Un voyage  aux Takitimu Conservation Areas de Rarotonga a permis de montrer aux propriétaires des vallées comment nos cousins des îles Cook se sont organisés pour le sauvetage (réussi) du cousin du Monarque de Tahiti: le Monarque de Rarotonga. Une déclaration d’intention de création d’Aire protégée a ainsi été signée par les représentants des propriétaires des vallées impliqués dans cet échange !


NOS RÉSULTATS

La population a désormais atteint un niveau record de 53 oiseaux, l’espoir est de mise, car si de 1998 à 2008, deux à trois jeunes s’envolaient par an, depuis 2009 ce sont 5, 6, 7 et finalement 13 jeunes qui se sont envolés par an, soit 48 jeunes envolés ces 4 dernières années, et 23 couples qui sont désormais protégés !
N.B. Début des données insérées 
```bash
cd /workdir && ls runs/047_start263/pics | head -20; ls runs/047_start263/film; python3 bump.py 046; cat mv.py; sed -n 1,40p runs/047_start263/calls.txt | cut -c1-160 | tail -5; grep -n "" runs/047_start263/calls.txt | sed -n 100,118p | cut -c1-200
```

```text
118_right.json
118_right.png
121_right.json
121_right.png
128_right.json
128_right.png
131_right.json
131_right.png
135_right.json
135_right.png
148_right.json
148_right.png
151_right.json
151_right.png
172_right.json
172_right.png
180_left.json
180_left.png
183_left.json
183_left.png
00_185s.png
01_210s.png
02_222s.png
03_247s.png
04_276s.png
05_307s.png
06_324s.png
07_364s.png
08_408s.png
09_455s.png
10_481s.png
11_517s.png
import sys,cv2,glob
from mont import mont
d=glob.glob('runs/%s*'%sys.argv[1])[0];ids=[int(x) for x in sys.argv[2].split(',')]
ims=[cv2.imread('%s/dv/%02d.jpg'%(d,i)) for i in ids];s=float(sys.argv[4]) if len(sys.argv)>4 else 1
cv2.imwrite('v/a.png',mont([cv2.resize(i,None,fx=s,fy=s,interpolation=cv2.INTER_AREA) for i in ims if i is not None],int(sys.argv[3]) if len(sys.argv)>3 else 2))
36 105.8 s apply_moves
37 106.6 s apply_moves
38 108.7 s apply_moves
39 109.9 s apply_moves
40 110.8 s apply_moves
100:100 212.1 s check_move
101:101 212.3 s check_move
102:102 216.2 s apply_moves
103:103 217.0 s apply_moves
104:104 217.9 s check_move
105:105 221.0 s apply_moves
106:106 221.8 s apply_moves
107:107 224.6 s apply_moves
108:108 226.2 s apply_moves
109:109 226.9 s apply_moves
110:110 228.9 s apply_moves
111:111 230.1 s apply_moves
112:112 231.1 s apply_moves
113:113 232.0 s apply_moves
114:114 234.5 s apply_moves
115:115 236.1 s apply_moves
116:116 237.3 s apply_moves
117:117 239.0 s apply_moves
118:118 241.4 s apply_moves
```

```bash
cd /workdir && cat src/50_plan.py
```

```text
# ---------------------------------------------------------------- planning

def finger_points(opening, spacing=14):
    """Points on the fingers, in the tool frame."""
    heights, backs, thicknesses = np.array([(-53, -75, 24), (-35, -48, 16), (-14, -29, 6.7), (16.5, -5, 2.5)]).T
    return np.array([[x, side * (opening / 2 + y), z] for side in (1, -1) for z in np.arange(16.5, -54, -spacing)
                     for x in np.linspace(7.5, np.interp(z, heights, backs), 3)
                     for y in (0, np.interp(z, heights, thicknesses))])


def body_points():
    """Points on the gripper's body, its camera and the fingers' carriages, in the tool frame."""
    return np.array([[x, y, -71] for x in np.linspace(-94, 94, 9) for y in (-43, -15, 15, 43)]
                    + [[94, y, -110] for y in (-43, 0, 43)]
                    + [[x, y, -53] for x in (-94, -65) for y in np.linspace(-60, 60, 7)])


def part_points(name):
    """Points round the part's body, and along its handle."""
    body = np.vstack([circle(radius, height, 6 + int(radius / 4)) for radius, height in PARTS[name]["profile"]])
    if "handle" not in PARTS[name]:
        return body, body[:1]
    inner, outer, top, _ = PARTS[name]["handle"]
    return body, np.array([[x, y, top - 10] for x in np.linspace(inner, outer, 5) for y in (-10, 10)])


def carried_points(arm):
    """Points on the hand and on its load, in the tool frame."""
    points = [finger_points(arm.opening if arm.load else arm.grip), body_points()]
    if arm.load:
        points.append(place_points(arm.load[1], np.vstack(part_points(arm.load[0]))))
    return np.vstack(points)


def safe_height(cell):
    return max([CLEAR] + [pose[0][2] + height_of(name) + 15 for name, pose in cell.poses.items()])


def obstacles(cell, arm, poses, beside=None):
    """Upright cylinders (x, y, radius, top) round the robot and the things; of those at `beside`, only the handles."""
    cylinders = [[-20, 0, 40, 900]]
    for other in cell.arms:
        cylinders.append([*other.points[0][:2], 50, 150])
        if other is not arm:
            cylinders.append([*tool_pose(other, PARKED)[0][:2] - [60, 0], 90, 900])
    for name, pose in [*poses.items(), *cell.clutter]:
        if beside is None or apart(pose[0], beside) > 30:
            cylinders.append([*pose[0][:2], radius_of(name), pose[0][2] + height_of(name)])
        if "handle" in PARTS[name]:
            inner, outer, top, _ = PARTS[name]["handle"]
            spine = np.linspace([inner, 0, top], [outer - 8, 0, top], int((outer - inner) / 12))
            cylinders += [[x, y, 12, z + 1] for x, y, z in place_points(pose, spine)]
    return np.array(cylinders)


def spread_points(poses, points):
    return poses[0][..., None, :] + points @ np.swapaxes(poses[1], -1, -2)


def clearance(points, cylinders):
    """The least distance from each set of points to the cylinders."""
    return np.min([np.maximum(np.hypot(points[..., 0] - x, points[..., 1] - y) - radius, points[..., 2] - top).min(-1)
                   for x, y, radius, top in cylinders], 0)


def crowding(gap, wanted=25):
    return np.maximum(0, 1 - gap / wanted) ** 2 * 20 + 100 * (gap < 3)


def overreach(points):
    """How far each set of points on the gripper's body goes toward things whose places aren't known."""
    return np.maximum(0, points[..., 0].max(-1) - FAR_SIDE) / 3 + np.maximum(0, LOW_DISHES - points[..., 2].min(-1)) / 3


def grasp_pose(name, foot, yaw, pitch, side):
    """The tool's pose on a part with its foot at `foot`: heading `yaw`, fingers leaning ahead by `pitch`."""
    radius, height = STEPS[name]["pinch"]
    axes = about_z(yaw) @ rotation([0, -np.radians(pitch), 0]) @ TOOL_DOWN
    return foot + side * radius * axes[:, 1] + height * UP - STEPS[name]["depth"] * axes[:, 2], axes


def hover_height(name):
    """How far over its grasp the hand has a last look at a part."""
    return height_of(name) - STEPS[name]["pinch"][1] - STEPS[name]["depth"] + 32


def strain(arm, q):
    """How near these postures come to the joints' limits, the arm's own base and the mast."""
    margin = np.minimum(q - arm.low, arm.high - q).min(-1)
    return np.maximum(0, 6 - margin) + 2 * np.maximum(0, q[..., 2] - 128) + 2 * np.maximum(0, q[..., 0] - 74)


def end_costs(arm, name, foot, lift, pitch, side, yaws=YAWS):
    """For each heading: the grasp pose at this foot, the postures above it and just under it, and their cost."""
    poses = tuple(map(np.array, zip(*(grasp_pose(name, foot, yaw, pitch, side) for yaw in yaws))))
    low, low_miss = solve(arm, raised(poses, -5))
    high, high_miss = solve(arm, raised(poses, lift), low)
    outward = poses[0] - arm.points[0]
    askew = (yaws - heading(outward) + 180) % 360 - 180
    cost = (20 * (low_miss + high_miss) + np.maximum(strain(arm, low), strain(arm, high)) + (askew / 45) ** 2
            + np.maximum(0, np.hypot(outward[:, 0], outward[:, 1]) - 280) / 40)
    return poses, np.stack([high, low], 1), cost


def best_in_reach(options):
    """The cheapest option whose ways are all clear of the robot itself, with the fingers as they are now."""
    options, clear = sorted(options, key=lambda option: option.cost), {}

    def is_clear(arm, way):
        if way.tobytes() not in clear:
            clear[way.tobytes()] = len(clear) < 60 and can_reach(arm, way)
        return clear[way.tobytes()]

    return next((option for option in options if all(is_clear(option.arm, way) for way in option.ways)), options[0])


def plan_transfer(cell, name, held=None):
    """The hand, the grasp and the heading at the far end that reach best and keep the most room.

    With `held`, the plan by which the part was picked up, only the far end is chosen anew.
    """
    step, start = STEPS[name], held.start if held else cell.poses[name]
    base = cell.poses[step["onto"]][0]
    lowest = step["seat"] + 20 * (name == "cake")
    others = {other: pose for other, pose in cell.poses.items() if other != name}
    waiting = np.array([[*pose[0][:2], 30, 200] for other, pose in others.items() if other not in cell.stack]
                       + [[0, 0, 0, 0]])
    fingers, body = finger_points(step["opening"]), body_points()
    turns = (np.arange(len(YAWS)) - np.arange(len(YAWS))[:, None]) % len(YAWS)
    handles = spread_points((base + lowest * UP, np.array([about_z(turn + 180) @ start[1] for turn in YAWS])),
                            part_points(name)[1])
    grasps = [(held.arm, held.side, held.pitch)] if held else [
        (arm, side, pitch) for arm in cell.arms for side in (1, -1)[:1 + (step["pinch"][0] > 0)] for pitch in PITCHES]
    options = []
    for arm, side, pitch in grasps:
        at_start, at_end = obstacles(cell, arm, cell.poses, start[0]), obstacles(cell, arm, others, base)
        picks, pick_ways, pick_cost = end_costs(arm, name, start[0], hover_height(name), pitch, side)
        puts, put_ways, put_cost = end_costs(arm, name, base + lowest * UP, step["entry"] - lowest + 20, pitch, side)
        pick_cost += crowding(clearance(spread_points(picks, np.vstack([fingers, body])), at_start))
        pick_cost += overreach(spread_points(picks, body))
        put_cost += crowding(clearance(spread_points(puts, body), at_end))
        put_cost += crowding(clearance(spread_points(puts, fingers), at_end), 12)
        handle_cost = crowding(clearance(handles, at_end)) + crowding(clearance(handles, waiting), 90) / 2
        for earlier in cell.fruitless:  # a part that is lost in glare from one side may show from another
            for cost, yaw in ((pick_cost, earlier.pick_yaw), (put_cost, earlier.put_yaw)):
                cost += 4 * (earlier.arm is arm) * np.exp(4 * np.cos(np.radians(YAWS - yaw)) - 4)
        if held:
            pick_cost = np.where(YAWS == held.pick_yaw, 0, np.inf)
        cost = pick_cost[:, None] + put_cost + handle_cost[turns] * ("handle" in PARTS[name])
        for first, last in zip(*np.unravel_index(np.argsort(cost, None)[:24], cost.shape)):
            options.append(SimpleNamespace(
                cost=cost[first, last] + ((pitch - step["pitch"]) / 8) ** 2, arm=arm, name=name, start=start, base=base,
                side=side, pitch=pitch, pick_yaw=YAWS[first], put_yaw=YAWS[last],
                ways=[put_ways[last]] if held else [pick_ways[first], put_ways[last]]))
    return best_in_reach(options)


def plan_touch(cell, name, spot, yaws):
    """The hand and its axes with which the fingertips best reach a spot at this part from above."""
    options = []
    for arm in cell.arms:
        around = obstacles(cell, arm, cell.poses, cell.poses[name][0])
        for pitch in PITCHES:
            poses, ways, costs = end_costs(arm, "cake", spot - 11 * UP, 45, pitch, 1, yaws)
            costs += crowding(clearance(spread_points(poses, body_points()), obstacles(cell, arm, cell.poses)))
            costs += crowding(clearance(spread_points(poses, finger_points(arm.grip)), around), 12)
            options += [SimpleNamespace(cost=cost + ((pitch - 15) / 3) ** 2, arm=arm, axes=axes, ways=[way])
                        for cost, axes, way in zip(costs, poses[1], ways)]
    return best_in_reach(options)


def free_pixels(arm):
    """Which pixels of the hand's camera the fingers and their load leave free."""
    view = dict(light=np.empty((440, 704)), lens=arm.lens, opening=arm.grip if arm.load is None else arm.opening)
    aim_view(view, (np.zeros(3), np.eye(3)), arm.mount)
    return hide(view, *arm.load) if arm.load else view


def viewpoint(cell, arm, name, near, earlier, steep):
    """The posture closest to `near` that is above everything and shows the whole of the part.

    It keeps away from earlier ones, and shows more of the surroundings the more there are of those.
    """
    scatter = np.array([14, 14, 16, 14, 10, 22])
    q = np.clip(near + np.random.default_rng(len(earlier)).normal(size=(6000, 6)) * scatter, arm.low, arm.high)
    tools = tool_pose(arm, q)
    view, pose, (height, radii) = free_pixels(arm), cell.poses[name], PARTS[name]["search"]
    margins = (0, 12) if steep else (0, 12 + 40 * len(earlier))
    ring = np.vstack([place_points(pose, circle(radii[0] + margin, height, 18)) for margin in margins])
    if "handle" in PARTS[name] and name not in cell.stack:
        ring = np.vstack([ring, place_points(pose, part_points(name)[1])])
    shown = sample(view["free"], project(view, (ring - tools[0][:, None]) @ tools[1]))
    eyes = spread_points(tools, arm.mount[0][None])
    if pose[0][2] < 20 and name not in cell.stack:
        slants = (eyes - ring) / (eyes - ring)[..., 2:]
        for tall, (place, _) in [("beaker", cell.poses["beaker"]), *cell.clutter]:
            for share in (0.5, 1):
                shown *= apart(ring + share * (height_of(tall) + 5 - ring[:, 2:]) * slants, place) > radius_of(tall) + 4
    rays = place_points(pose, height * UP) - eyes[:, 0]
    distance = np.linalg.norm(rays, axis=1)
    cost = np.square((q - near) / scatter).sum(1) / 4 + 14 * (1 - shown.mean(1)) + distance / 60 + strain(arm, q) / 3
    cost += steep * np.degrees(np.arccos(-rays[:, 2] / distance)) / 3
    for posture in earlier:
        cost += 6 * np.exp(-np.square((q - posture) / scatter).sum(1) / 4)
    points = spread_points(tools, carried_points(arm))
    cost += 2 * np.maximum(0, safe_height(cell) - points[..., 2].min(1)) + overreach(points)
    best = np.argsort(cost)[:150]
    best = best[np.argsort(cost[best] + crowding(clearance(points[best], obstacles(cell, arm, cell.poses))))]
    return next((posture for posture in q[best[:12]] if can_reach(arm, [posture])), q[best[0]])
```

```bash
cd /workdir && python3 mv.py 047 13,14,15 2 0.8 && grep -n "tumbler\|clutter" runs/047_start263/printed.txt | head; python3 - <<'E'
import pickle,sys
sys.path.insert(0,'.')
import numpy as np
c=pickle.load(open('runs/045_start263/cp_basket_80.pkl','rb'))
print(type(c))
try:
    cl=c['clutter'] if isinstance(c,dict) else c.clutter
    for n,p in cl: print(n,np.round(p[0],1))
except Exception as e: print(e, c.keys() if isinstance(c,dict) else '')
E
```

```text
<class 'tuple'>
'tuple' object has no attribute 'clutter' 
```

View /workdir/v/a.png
NOS FINANCEURS, MÉCÈNES ET SPONSORS

La SOP souhaite remercier la DIREN de Polynésie française, l’Union Européenne, le Ministère de l’Ecologie, du Développement durable et de l’Energie, via la Stratégie Nationale pour la Biodiversité, le Critical Ecosystem Partnership Fund, BirdLife International (via la fondation Jensen et Preventing extinction initiative), le SEFI, la CEPA (Conservation des Espèces et Populations Animales), et la fondation Nature et Découverte pour leur participation financière à ce programme de sauvegarde en 2012 ou/et 2013.

Elle souhaite également remercier chaleureusement les trois entreprises du fenua : EDT-ENGIE, OPT et VINI qui nous soutiennent régulièrement.
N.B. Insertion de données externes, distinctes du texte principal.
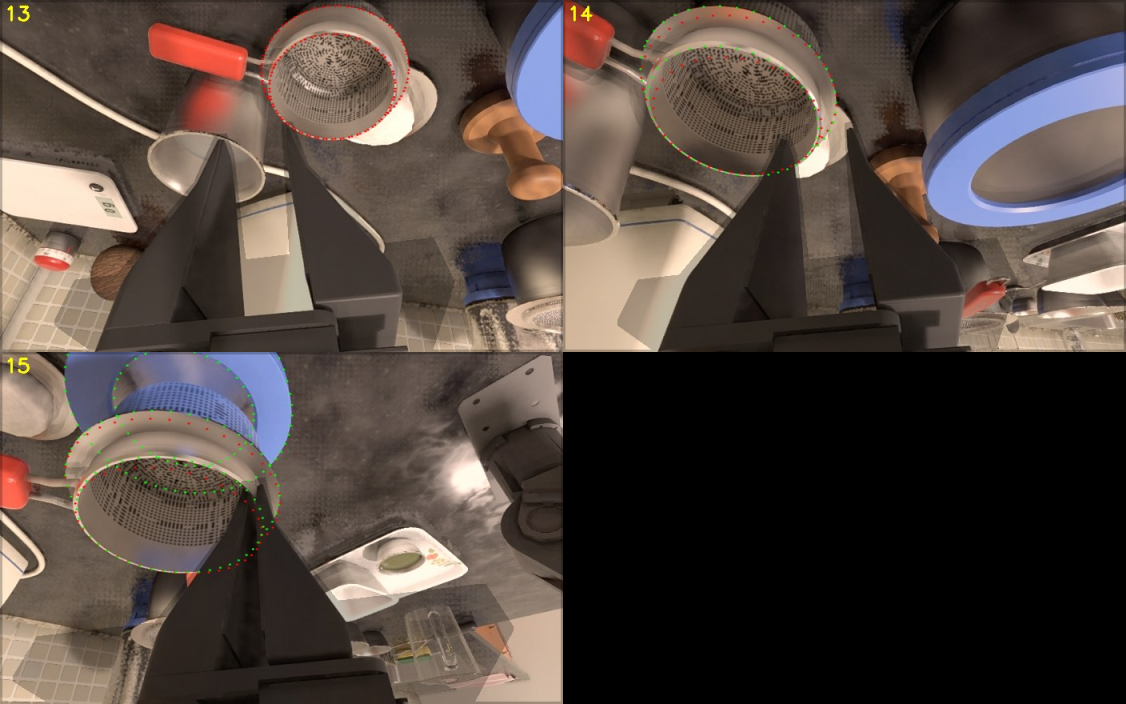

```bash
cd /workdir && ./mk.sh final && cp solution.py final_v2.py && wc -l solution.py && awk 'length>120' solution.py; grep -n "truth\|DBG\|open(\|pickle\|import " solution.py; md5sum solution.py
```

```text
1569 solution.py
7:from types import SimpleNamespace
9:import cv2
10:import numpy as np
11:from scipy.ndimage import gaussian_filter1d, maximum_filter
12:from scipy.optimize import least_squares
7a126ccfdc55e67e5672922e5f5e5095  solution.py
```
Ce programme a débuté en 1998 grâce à une subvention du FIDES (Fond d’Investissement et de Développement Economique et Social). La SOP a pu ensuite mener ce programme grâce à des fonds du PDCT (Pacific Island Developement and Conservation Trust) en 1998, du Programme Régional Océanien pour l’Environnement (PROE) en 1999 et 2000, de la Ligue pour la Protection des Oiseaux (LPO), la CEPA (Conservation des Espèces et des Populations Animales) et le Club 300 for Bird Protection en 2001. Depuis 2002 le programme reçoit une subvention du Ministère territorial chargé de l’Environnement (DIREN), qui a été complétée par des fonds supplémentaires (WCS – World Conservation Society), Forest and Bird International, CEPF, BirdLife International ‘species guardian’, d’origine différente d’une année à l’autre.

NOS SOUTIENS

Un grand merci à tous les bénévoles qui viennent ponctuellement nous aider sur le terrain, pour les piégeages ou les campagnes anti-Miconia (et autres). Sans eux, rien ne serait possible.

Les communes de Paea et de Punaauia nous soutiennent désormais formidablement et nous souhaitons les remercier tout particulièrement.

Merci à tous les propriétaires des vallées qui acceptent de se prêter au jeu de ce sauvetage hors du commun.

Le samedi 8 octobre 2016, à 17h, avait lieu la bénédiction de la magnifique fresque murale du Monarque de Tahiti peinte par Charles et Janine Williams à Fare Ute (Papeete – Tahiti) dans le cadre du Festival Ono’u 2016. Merci à tous pour cet émouvant moment de partage et encore nos plus vifs remerciements aux artistes pour la réalisation de cette œuvre extraordinaire. Charles, aidé de sa femme, n’a pas ménagé sa peine durant toute la semaine du festival, pour présenter au monde le Monarque de Tahiti, une espèce emblématique de Polynésie française à protéger absolument, lui et son habitat.